In che modo il tuo brand è sostenibile?
Per me essere sostenibili significa essere onesti e aperti. Significa stabilire un dialogo con tutto e tutti. Non si tratta solo dei materiali che utilizziamo. Qui si tratta delle persone, delle loro condizioni di lavoro, del modo in cui si utilizza il linguaggio, del modo in cui le persone interagiscono su Internet. In pratica è quello a cui penso sempre quando creo le mie collezioni, quando disegno i bozzetti, lavoro con la produzione, comunico con i clienti: come rendere ogni processo creativo e ogni catena produttiva più etici. Inoltre utilizziamo anche tessuti di capi vintage, tessuti da giacenze di magazzino o di seconda mano trovati online. L’anno scorso abbiamo realizzato un video in cui spieghiamo come creiamo le nostre borse a partire da capi in pelle riciclati che è stato presentato di recente su SHOWstudio.

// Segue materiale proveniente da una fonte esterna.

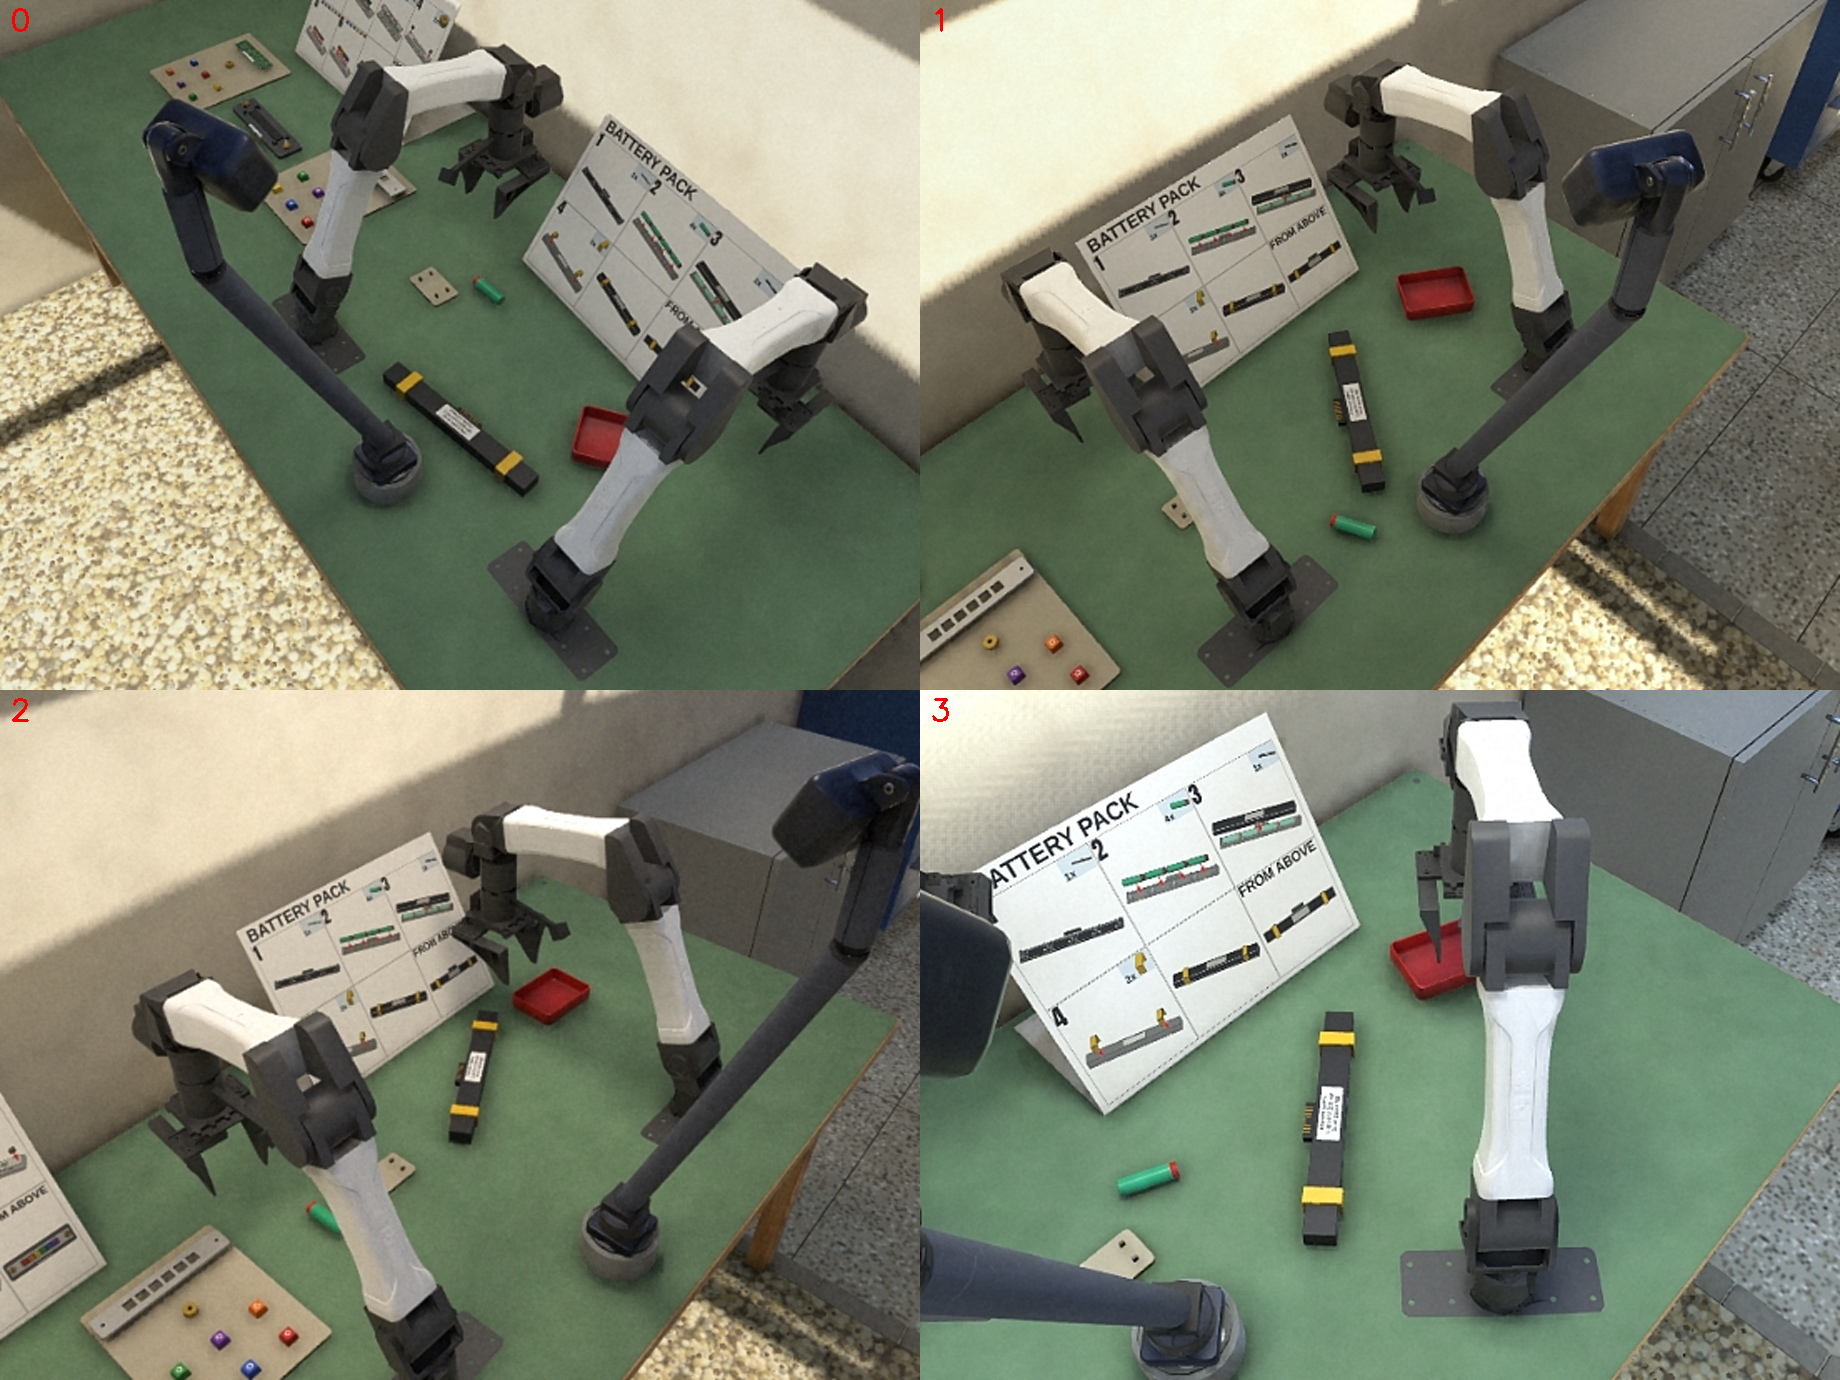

In più ricicliamo buste e bicchieri di plastica e li utilizziamo per i nostri accessori: scarpe, borse, bijoux. Ogni tanto organizziamo una raccolta di plastica, i nostri clienti raccolgono plastica di tipo due e quattro e ce la mandano. È tutto quello che usiamo per i nostri accessori. Non mescoliamo mai i vari tipi di plastica che ricicliamo, così si potranno riciclare ancora in un secondo momento.
I tuoi progetti per il futuro, considerato questo periodo difficile?
Sono una giovane designer che a causa della pandemia sta avendo difficoltà, ma cerco di rischiare, di spingermi oltre la mia comfort zone e sentirmi comunque a mio agio. Per il futuro, vedo il mio brand con una produzione locale più consolidata e in collaborazione con gli artigiani locali in Russia e in Armenia. Per me la cosa più importante è preservare la creatività e seguire un approccio etico e filosofico per la crescita del brand.